Given the variations in efficacy and side effects, Liebermann said a "cut-and-dried algorithm" would not work. Rather, the choice of the antipsychotic should be governed by physicians' assessments of a patient's clinical status and past history of response. As an example, he said, if a clinician is treating a patient who has particularly severe symptoms and who has had an unresponsive or less responsive history with other medications, the clinician might be more inclined to go with a drug like olanzapine, if the patient is not ready to move to clozapine(Drug information on clozapine) (Clozaril), which is generally reserved for patients whose symptoms are resistant to other medicines.

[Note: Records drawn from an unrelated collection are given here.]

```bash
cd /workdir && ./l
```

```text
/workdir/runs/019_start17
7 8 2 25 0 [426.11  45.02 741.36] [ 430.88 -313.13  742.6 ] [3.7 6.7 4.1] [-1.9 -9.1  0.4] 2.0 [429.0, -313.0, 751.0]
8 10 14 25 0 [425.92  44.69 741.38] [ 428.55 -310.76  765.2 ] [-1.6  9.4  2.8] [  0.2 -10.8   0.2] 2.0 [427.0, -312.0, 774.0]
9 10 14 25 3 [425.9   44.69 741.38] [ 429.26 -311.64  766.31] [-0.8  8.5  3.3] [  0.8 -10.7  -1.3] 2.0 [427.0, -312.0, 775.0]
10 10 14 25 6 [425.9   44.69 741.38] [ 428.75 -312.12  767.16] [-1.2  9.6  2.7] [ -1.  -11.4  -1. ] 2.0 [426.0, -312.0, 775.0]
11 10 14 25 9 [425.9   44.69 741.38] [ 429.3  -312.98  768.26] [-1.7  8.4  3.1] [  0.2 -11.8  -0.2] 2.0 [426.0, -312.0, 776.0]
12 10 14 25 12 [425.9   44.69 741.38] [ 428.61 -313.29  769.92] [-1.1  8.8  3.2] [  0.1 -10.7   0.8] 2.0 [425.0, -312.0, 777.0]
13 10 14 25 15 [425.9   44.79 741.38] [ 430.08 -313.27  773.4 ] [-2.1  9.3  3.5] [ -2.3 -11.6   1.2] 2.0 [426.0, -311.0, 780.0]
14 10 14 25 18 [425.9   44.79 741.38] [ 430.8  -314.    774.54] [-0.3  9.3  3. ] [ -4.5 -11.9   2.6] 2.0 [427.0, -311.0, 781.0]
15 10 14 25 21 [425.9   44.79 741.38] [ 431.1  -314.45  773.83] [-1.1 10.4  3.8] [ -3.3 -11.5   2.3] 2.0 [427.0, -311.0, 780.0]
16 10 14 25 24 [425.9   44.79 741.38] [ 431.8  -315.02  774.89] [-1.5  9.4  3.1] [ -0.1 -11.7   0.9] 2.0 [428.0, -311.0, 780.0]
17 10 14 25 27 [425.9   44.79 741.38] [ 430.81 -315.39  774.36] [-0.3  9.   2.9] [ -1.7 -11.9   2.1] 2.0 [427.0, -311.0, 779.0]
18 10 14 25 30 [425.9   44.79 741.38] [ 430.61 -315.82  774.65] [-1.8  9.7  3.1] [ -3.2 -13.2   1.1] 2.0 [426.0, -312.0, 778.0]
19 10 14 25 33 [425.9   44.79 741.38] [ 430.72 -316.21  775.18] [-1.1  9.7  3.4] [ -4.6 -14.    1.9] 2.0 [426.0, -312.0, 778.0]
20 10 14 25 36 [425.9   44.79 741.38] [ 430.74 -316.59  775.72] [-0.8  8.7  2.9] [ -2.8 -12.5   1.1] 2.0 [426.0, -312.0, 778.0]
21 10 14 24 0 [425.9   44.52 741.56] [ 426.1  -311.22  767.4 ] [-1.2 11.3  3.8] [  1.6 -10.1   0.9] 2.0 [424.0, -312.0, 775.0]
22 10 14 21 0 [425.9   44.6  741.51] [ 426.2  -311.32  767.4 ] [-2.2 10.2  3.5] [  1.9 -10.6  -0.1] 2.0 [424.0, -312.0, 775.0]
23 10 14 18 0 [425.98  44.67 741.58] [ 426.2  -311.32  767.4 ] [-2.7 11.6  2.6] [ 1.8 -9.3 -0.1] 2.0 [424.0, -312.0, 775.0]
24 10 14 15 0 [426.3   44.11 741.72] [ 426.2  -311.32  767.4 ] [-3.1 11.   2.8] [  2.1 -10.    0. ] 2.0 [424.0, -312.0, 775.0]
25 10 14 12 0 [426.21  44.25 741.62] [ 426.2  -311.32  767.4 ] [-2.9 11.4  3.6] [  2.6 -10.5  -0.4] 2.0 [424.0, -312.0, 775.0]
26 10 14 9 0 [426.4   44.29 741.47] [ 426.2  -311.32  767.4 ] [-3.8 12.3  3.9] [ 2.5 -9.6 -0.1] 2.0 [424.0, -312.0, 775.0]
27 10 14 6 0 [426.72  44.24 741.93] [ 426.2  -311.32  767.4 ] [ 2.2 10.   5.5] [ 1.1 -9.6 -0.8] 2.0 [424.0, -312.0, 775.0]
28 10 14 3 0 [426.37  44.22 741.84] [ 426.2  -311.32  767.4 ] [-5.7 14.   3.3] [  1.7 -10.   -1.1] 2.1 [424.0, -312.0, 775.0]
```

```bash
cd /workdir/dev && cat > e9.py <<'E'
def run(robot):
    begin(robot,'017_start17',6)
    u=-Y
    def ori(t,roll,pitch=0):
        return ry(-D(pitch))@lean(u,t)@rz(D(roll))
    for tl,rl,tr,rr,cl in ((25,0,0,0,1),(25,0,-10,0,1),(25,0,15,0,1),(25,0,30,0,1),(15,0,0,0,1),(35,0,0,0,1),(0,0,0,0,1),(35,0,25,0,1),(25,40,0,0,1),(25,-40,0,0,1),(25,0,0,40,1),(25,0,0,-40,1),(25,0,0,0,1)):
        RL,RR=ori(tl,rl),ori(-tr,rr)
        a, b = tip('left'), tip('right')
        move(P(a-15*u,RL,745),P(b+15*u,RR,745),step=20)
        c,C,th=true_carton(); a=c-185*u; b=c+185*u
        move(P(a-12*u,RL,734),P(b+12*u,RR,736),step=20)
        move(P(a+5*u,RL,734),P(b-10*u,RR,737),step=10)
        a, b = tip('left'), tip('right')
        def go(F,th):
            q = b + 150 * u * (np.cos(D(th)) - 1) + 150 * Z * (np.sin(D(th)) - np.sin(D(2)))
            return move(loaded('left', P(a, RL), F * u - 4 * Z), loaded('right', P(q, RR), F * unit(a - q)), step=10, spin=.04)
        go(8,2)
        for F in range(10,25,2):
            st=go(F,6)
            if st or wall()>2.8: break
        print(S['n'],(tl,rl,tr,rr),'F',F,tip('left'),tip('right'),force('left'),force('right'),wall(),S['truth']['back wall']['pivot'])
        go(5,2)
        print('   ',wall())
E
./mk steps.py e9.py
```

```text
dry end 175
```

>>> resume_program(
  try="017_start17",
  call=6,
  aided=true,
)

"You might want to use it because it looks like it is most effective, and your priority is to control the psychiatric illness, even if there is a potential for the patient getting more side effects," he said. "Then again, if you have a patient who is a new patient or is a patient who has done well in the past on other medications but has shown a particular sensitivity to side effects, then drugs like ziprasidone or risperidone, as well as perphenazine, are really good choices, because risperidone had the lowest rate of discontinuation due to side effects and ziprasidone had the least amount of weight and metabolic effects along with perphenazine."

In the PT interview, Lieberman warned against using the Phase I results of CATIE "to restrict options or to restrict formularies. If anything, they suggest that doctors and patients need to have a range of choices, because of the variability among the antipsychotic drugs with regard to efficacy and side effects, and among patients in terms of their response characteristics and side effect sensitivities." Additionally, he said, "it is premature to come to any kind of decision about possible policy implications until the results of the rest of the study come out, particularly the cost-effectiveness data."